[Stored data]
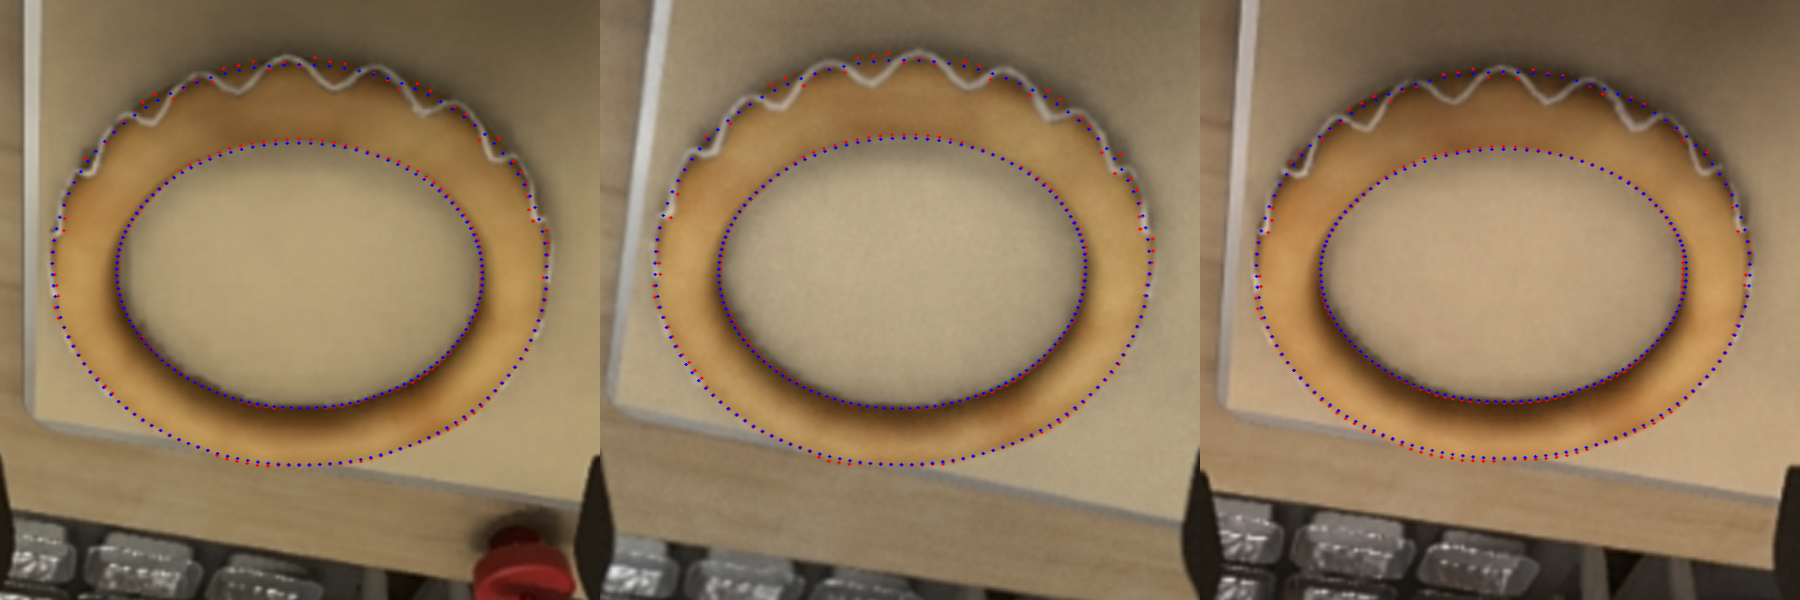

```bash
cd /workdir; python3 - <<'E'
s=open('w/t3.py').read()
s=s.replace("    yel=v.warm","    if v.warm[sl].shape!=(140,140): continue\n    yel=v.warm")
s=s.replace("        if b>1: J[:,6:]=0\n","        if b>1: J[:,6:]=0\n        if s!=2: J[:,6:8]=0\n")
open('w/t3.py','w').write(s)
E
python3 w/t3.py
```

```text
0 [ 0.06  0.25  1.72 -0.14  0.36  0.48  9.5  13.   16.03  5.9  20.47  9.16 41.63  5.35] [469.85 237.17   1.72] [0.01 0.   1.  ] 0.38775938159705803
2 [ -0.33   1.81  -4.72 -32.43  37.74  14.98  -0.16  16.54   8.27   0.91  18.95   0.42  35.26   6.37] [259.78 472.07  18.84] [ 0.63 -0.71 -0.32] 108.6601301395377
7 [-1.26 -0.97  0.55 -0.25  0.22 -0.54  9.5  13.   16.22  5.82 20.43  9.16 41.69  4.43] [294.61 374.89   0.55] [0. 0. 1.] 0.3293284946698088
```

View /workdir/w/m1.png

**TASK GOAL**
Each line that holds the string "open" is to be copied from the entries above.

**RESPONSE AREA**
s=open('w/t3.py').read()
open('w/t3.py','w').write(s)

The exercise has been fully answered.